KEEPING MOIST IN FLIGHT: I live in Melbourne Australia and have managed long-haul flights by a combination of WileyX goggles during meals and visits to the bathroom, and Tranquileyes with moistened unscented makeup remover pads when resting and listening to audiobooks. I also use an eye ointment when attempting to sleep.... The type of aircraft can make a huge difference. I try to look for the newer ones such as the Boeing 787s which have a more humid cabin atmosphere and are pressurised to a lower altitude.  Those Blinkjoys will be great for me as I’m a side-sleeper and the Tranquileyes buckles dig into my face.

Next, this came in by email - a whole collection of terrific advice from a veteran traveler who crosses the Atlantic regularly:

  • I wear a cap (or backless hat like a baker boy) to stop overhead vents (which i close but often get draughts from other people).
  • I take an instant self heating eye bag for a hot compress on the plane/car (Amazon has loads of them sold as self heating spa eye masks). This also helps to remove ointment towards the end of a flight.
  • I put ointment in before the plane takes off (usually in the toilet but if I do it at my seat I will ask my neighbours not to jiggle me while I do it but never at my seat if I am on an aisle) and I carry a x10 magnifying mirror with LED light which I use to see clearly.
  • I wear Ziena on a glasses chain around my neck. I have a pair for normal use and a pair for reading/tv. Both on chains so I don’t have to put them down on anything if I am attending to my eyes or doing drops. I swap between them during the flight but if my eyes are particularly sore I use eyeseals and ointment on the flight.
  • I ask to board early (I have an allergy so I’m allowed) and I wipe down the whole area I’m in. This reduces the risk of me inadvertently touching my eyes with dirty hands. I use anti bac hand wipes often during the flight. I prefer wipes to gel and I can clean my phone with them or my Ziena if I ever drop them (it happens sometimes despite the glasses chain). I also use flight pressure relieving earplugs so I use the wipes to clean those too. If I go into the toilet I put a hand towel down before placing any drops/mirror/phone on to a surface.

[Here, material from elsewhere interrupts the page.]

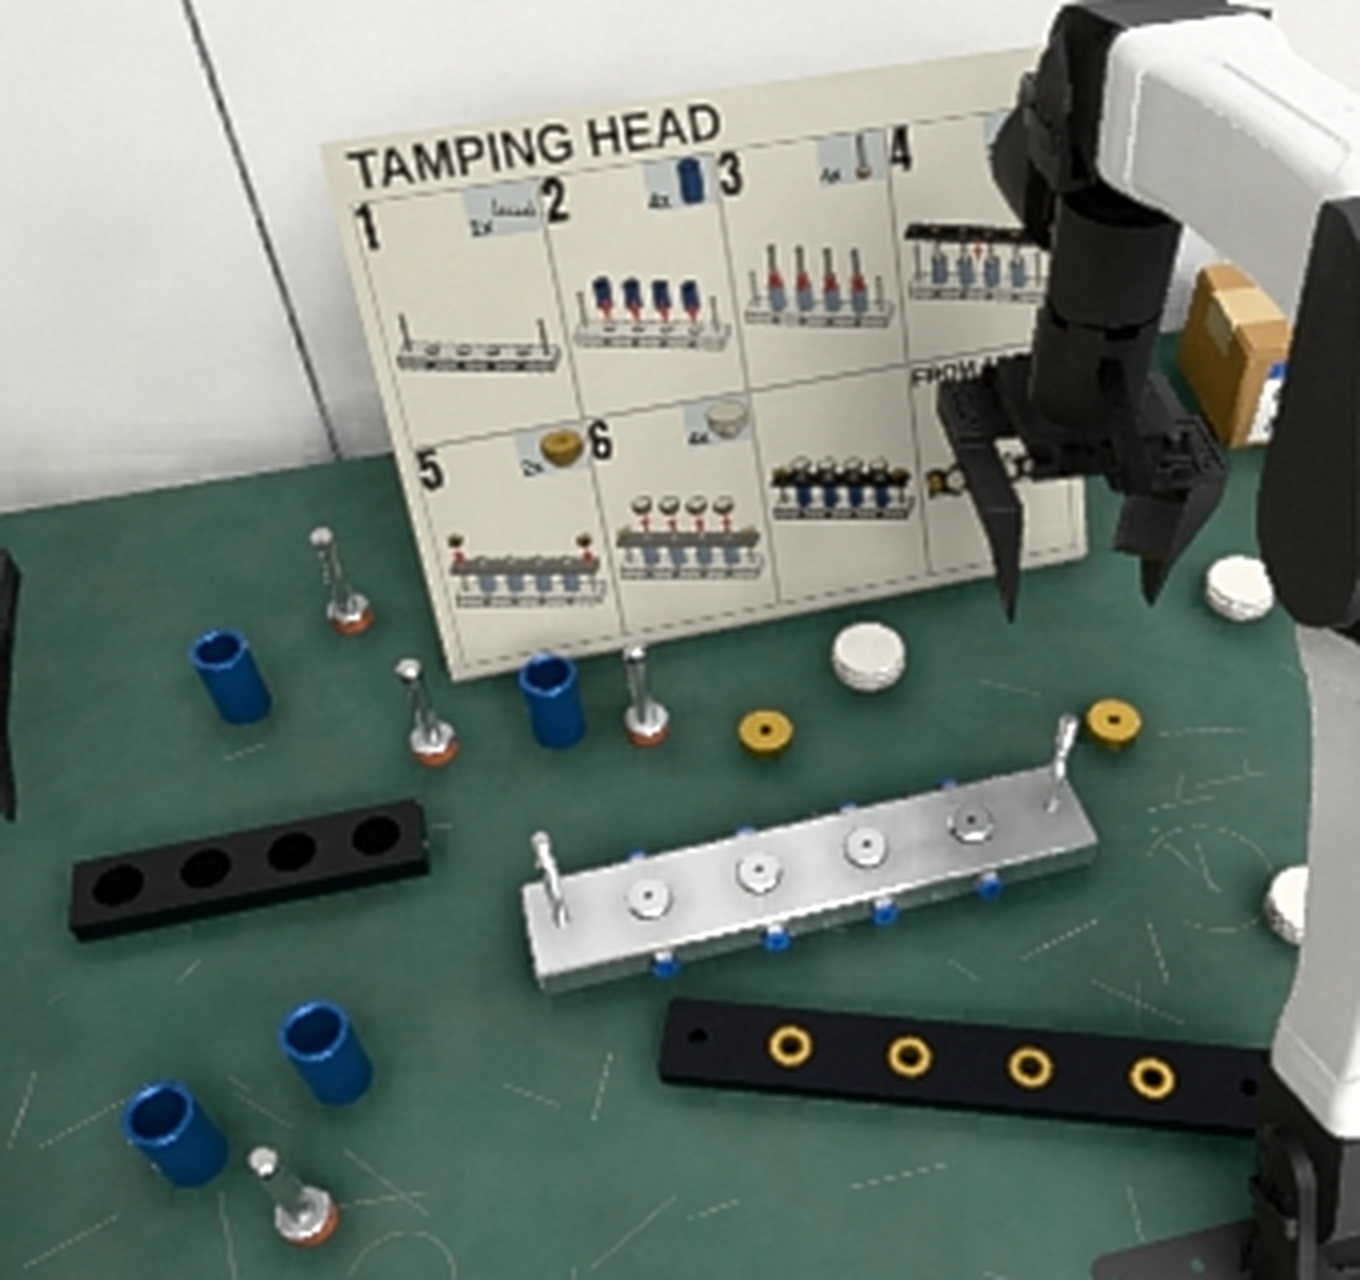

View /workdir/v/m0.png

  • I use drops as well as ointment. I wear cargo pants to keep ointment handy in a leg pocket but if not I wear a waist bag (fanny pack? Bum bag?) so I always have my essentials on me.
  • I use special eye wipes (Blephaclean in the UK) to remove migrated ointment from my skin when I land.

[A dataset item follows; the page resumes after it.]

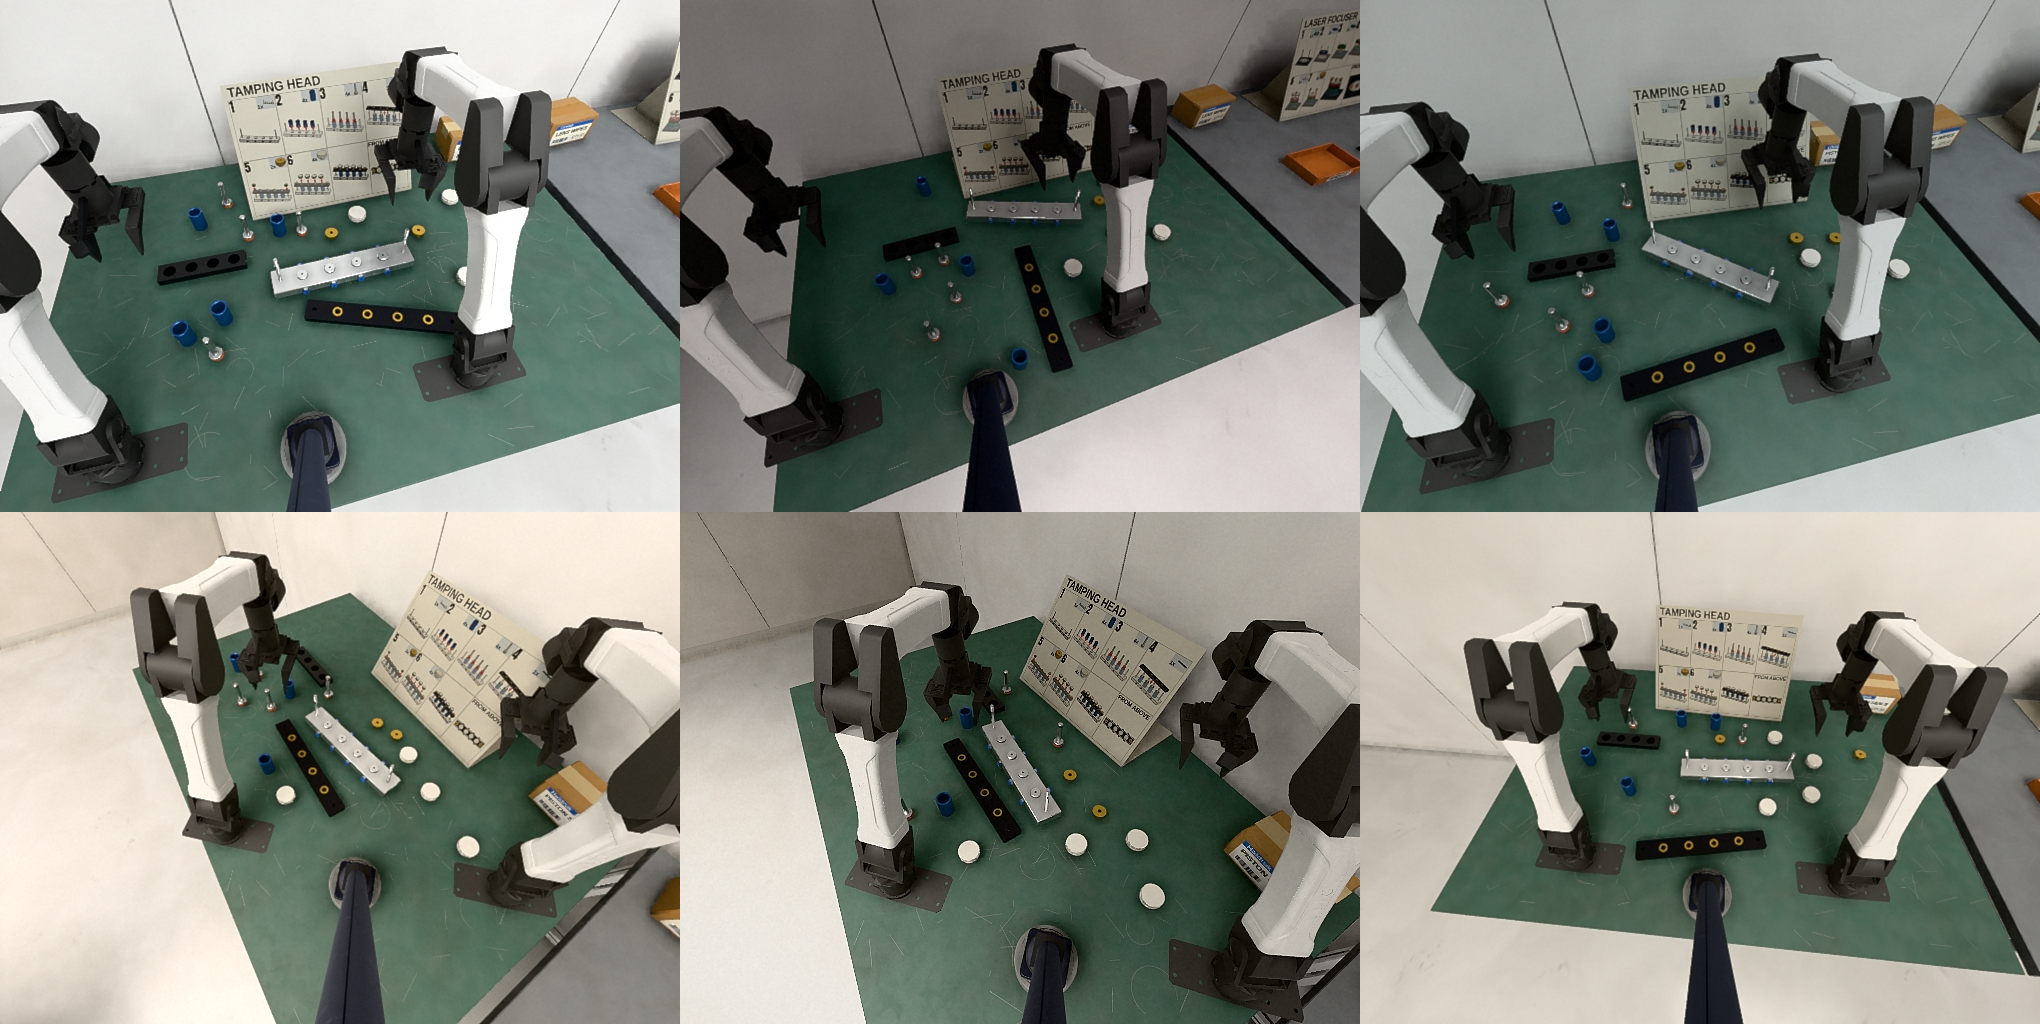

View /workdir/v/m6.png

  • I carry a travel safe pen knife which has scissors (mine is Victorinox Jet setter) in case travel wipes don’t open nicely.
  • I drink constantly. Usually water and tea but I do drink lots of water and zero alcohol. I eat melon/watermelon as hydrating food.
  • I travel with spare Ziena and spare nose pads for Ziena having learnt from experience that things can break while you are away and it causes anxiety if you can’t get what you need.
  • I take lots of spare everything medication-wise. I take it in original packaging with a prescription. I also carry a copy of my latest eye consultant letter. I have been asked many times to show my passport and the security person has checked every box against my name to ensure it is my medication. If I have more than the allowance of liquids I explain that the boxes take up space and without the boxes my liquids would fit into the allowance. I take everything I need and more in hand luggage with extras in the hold luggage. I have spare medication for this reason and I make sure I check all use by dates.
  • I take instant eye bags and a heat wand (no vibrations) as a hot compress if a microwave is not available during my trip. I recently did a week trip and managed with the heat wand (remember to pack the charging cable and adaptor) for a week. I do not have a blephasteam.
  • I take a decongestant nose spray and anti histamine tablet for emergency use if I have a cold and need to clear my passages. These are bad for dry eyes so I only use them in an emergency.